Cuando la recepcionista y el director consiguieron liberarlo de las ataduras y lo dejaron solo hasta que pudiera recuperar la movilidad para vestirse, Sigfrido se levantó de la cama y fue tambaleándose hasta el cuarto de baño, donde encontró su ropa. Antes de ponerse el traje se contempló a sí mismo frente al espejo y se preguntó qué era aquello que había cambiado en su interior. Porque estaba convencido de que desde ese día no iba a ser el mismo. Luego se lavó la cara y especialmente cierta parte de su cuerpo. Después salió de la habitación y caminó muy despacio, pues sentía sus músculos entumecidos, hasta que llegó con alguna que otra dificultad a la salida del centro, donde de nuevo se encontró con la recepcionista y el director.

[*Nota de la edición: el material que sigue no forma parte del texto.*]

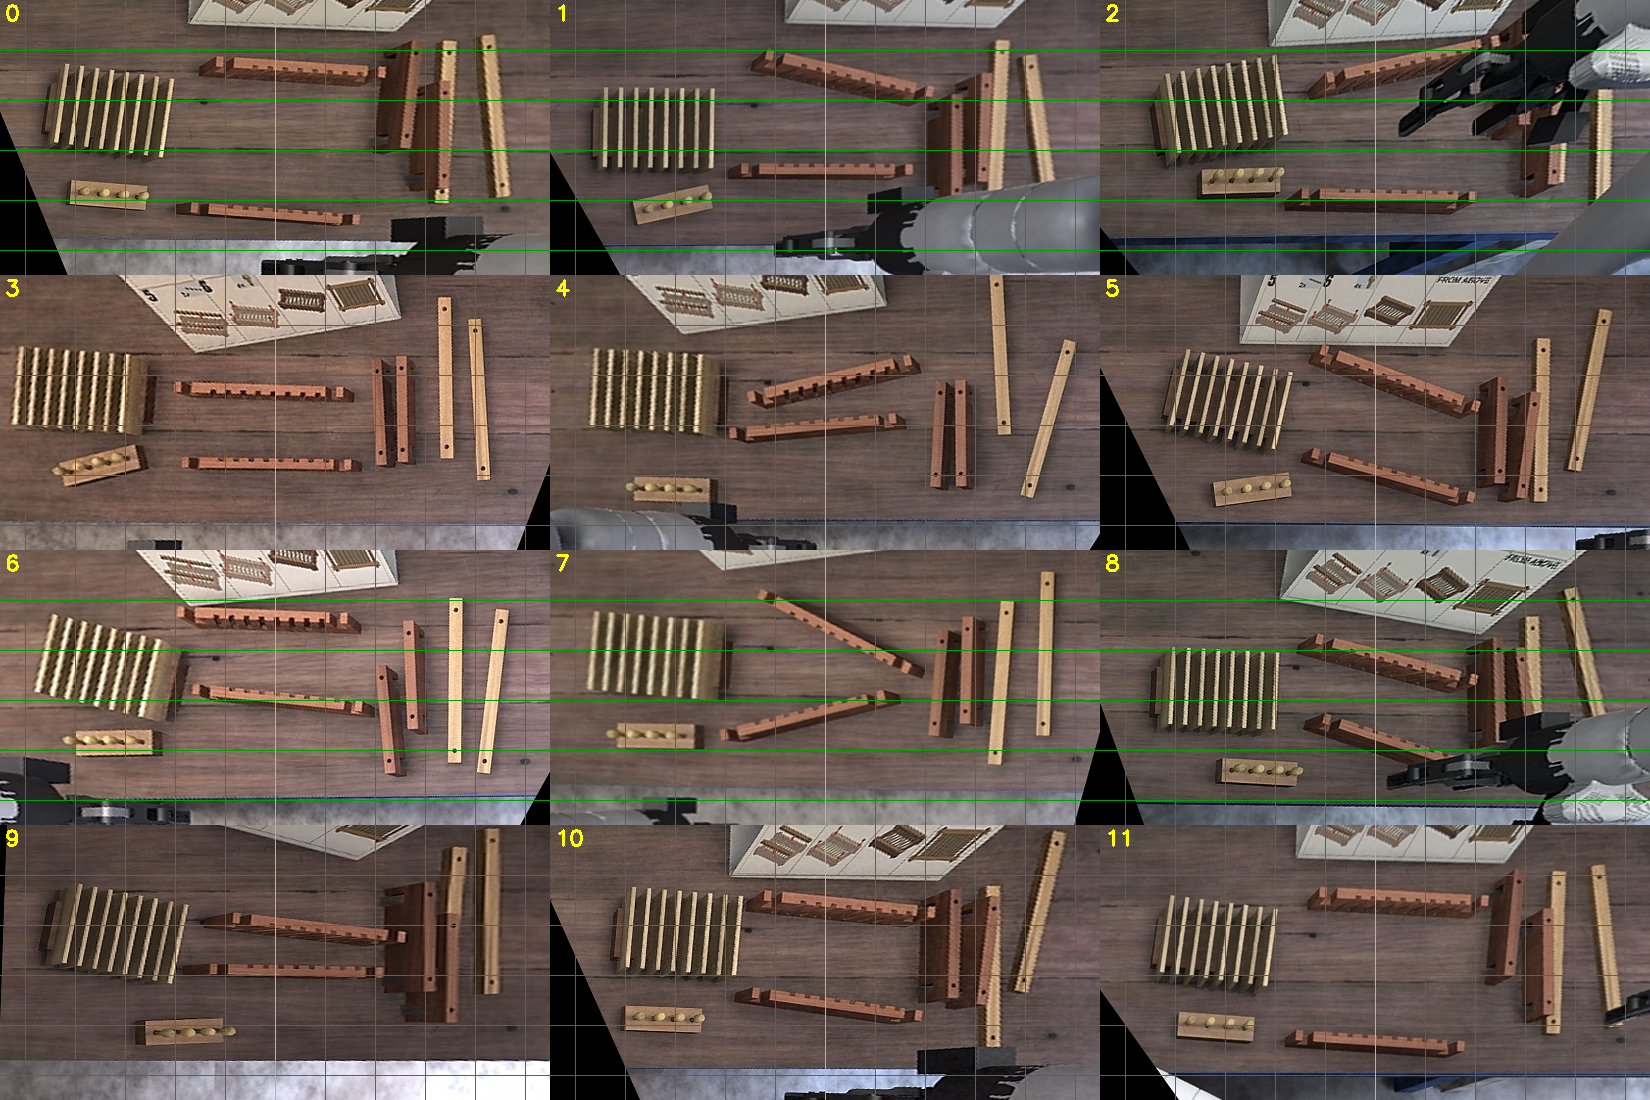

—Espero que haya disfrutado, señor —dijo este sin dejar de sonreír—. Al menos su mujer ha salido muy satisfecha. Y permítame que les felicite. Es la primera vez que un matrimonio nos visita decidido a compartir juntos la experiencia. Normalmente, lo hacen por separado y sin que ninguno de los dos sepa que su pareja disfruta de nuestros servicios en una habitación contigua. Hay que estar muy unidos para hacer algo así. Por cierto, me dijo su esposa que usted se hacía cargo de los gastos. Aquí tiene el total.

Aunque Sigfrido pensaba que podía decir muchas cosas y que ninguna de ellas iba a ser buena, prefirió mirarlo un instante sin decir nada. Luego cogió la nota que el director le había extendido y la observó por un momento. Era mucho más de lo que se gastaba cuando acudía él solo. Por lo visto, el precio se disparaba si acudías con tu pareja.

—¿En efectivo o con tarjeta? —preguntó la recepcionista, cuya sonrisa empezaba a ponerle nervioso.

—En efectivo —respondió Sigfrido, deseando salir de allí cuanto antes.